These are crazy days for sure, especially for those of us who work in the meetings and events industry or as hospitality professionals. The biggest question is: when is this going to end? That’s one question that we cannot be sure of right now. Uncertainty prevails in the world right now, but uncertainty doesn’t have to dominate all of our conversations. Yes, we’re waiting to know that a vaccine is available to everyone. Yes, we’re waiting for social distancing to be eliminated. Yes, we’re waiting for live events to re-emerge. We’re waiting for things to “get back to normal.” And yet, those of us in the meetings and events industry have a unique opportunity right now: we have time to make some changes.
Developing New Habits for a Better Event Environment
Habit development is traditionally thought of as a 21-day process, but habit development can take as long as 66 days according to Dr. Wayne Scott Andersen, MD. Habit formation is the key component to creating lasting meaningful change. According to Dr. Andersen, “You don’t get rid of bad habits, you replace them with good ones.” In light of that, and the reality that the one major frustration for all meeting planners is an overall lack of time to get things done, what habits can we intentionally work at developing right now during these unprecedented days? What habits, if implemented now and built over the coming days, will result in a stronger, better event environment on the flip-side?
Develop and Grow Empathy, Compassion, and Listening Skills.
Coming off of an incredibly strong economic environment straight into a global pandemic means everyone has been impacted. We know event production providers who have been furloughed. We know meeting planners who have lost their jobs. We have friends and loved ones who are sick, and we know healthcare workers who are still running to the danger. Developing empathy, compassion, and listening skills now will translate into more effective communication and stronger relationships on the other side of the chaos.
Build Better Content.
Content is king, or is it? With the rise of virtual events, webcasts, webinars, and Zoom peer-to-peer calls, content cannot hide anymore. It is being exposed. By now, after almost six weeks of shelter-in-place orders, we have all likely been a part of virtual events where content has clearly been exposed as insufficient or underwhelming. The era of 2-3hr in-person meetings without a break has shifted to Ted Talk-style online meetings and events.
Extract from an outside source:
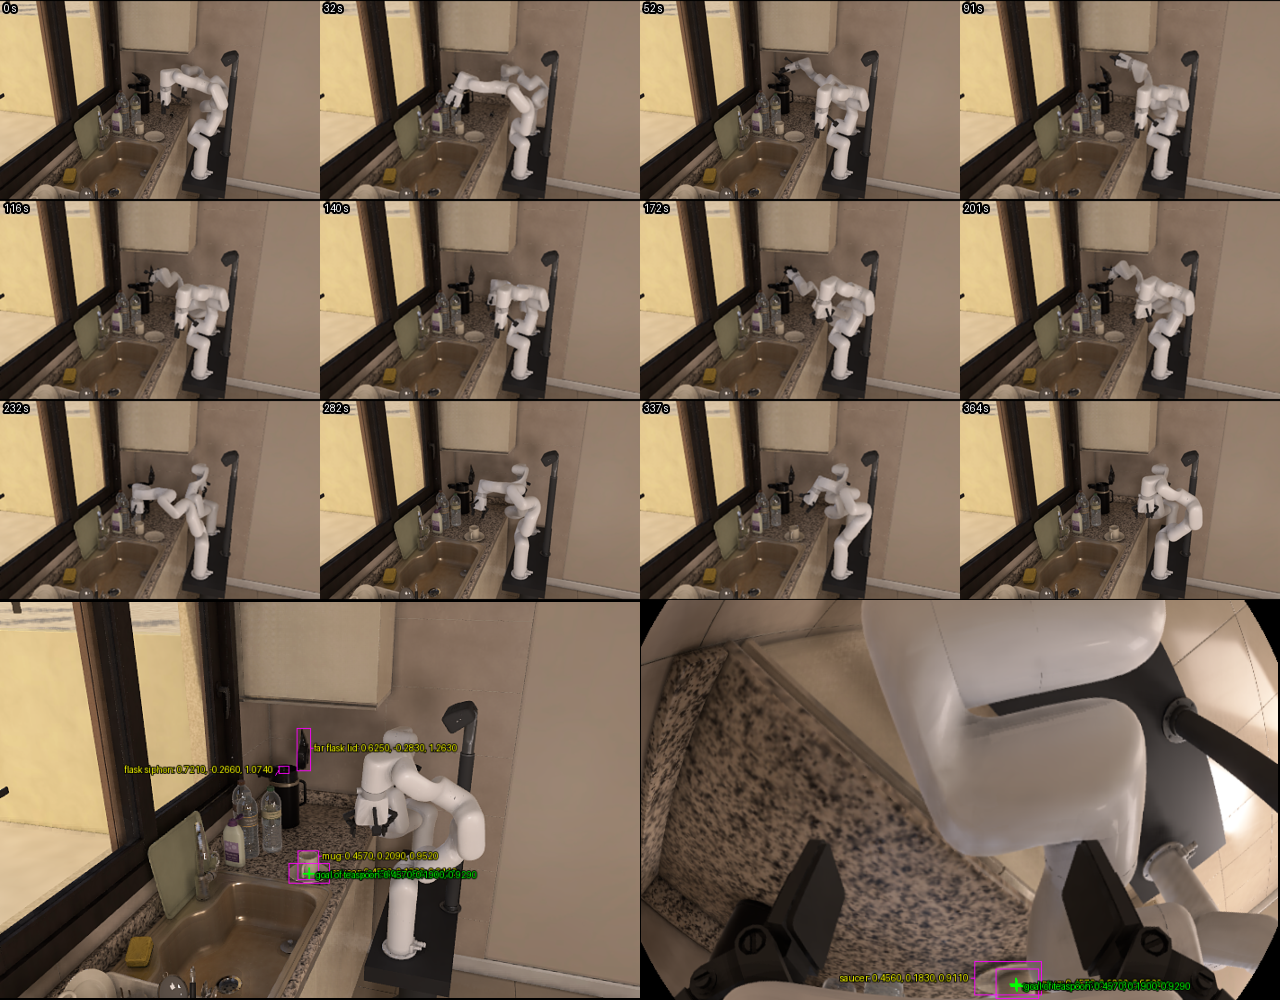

To better create attendee engagement, focusing on quality content development is absolutely critical. Amidst all the distractions of working from home, the content has to be winsome and speakers have to be likable and create interaction. Content has always been important in the events world, but now we have some time to develop new templates, update graphics and branding, and ask production providers to pair their technical expertise with updated branding content to create a more robust event experience.
Find Your Fit with Vendors and Venues.
Yes, we’re not traveling to new venues and we’re not meeting in person with potential vendors. However, as meeting planners, the reality is that the one thing we never have enough of is time. This is the time to reach out to find out what your options are. This is the time to engage in dialogue that will have an impact on your events once you’ve been given the green light to plan your next meetings. The right fit with the right capability can create a powerful reach. This is about online virtual event environments as much as it is about supplier selection and planning partnerships.
Event Attendance Post-Pandemic
Performance Research has shared that in a recent study, 44% of people said they will be attending fewer events even after being cleared by the CDC. And 38% will be attending the same number of events, leaving 18% of people saying they will attend more. Meetings and events in the United States have been impacted forever but live events are not dead. That said, the hybrid events that will prevail on the other end of this crisis will allow companies and associations to more effectively reach, engage, and connect with their target constituents.